Nikkei extends fall on Shiozaki comments, gets little help from China data

* Investors use minister's comments to book Monday's gains * China growth figures compound lingering global economic fears * Steel, machinery and shipping shares hit (Recasts, updates Nikkei level, market reaction) By Thomas Wilson TOKYO, Oct 21 (Reuters) - Japanese stocks fell on Tuesday, with the market latching on to comments from the welfare minister on the country's public pension fund as an excuse to take profits from outsized gains the previous day.

The Nikkei share index lost 2.0 percent, closing at 14,804.28 and erasing half of its 4.0 percent gains on Monday, made on bets the Government Pension Investment Fund (GPIF) will increase stock allocations sharply.

Over the weekend, media reported that the $1.2 trillion GPIF would likely raise its allocation for domestic stocks to about 25 percent, a bit more than market expectations of around 20 percent.

Minister Yasuhisa Shizoaki, responsible for the GPIF, said on Tuesday that he did not know anything about media reports, disappointing investors who had hoped he might confirm such reports.

Amid lingering worries over global economic growth, the market used Shiozaki's comments as an excuse to sell stocks.
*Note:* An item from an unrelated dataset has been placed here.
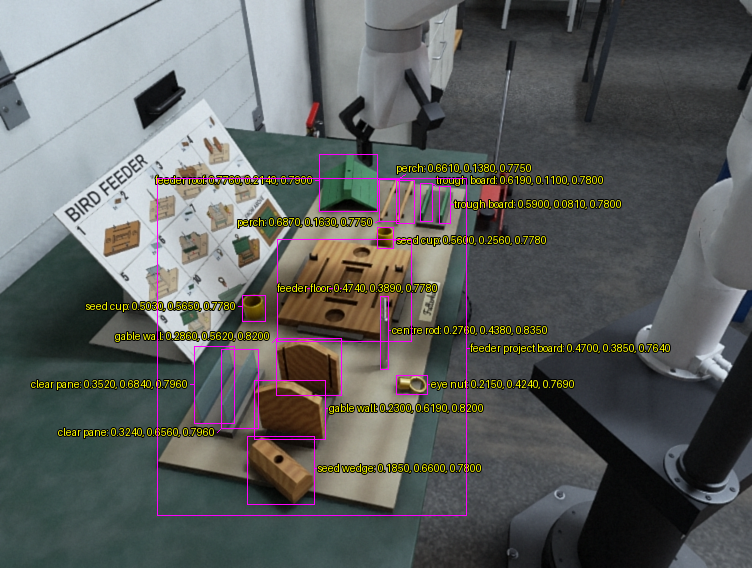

"It certainly takes the shine off yesterday's 4 percent rally, which was on the back of the GPIF reallocation headline" said Gavin Parry, managing director of Parry International Trading in Hong Kong.

Adding to the sell-off in afternoon trade was data showing that China's economic growth in the third quarter fell to near a six-year low of 7.3 percent. [ID: nL3N0SF3SV] Despite being slightly better than expectations, the Chinese figures underscored the fragility of the global economy, and reinforced expectations that Beijing would need to unveil more stimulus measures to avert a sharper slowdown.

Market players also cited concerns at the spectre of deflation in the euro zone, uncertainty at the timing of the Federal Reserve's tapering, and the possible effects of Ebola on global trade as being a drag on growth.

Japanese shares sensitive to fluctuations in the world's second-biggest economy fell in reaction to the Chinese figures.

Japan Steel Works Ltd lost 6.5 percent, while the Tokyo Stock Exchange grouping of machinery shares shed 2.8 percent. Sea transport shares lost 1 percent.

The yen appreciated slightly against the dollar, rising to 106.37 yen, which hit exporters' shares. Toyota Motor Corp shares lost 1.6 percent, while Honda Motor Co Ltd skidded 1.5 percent.

The broader Topix fell 1.6 percent to 1205.36, while the new JPX-Nikkei Index 400 dropped 1.6 percent to 10,968.74.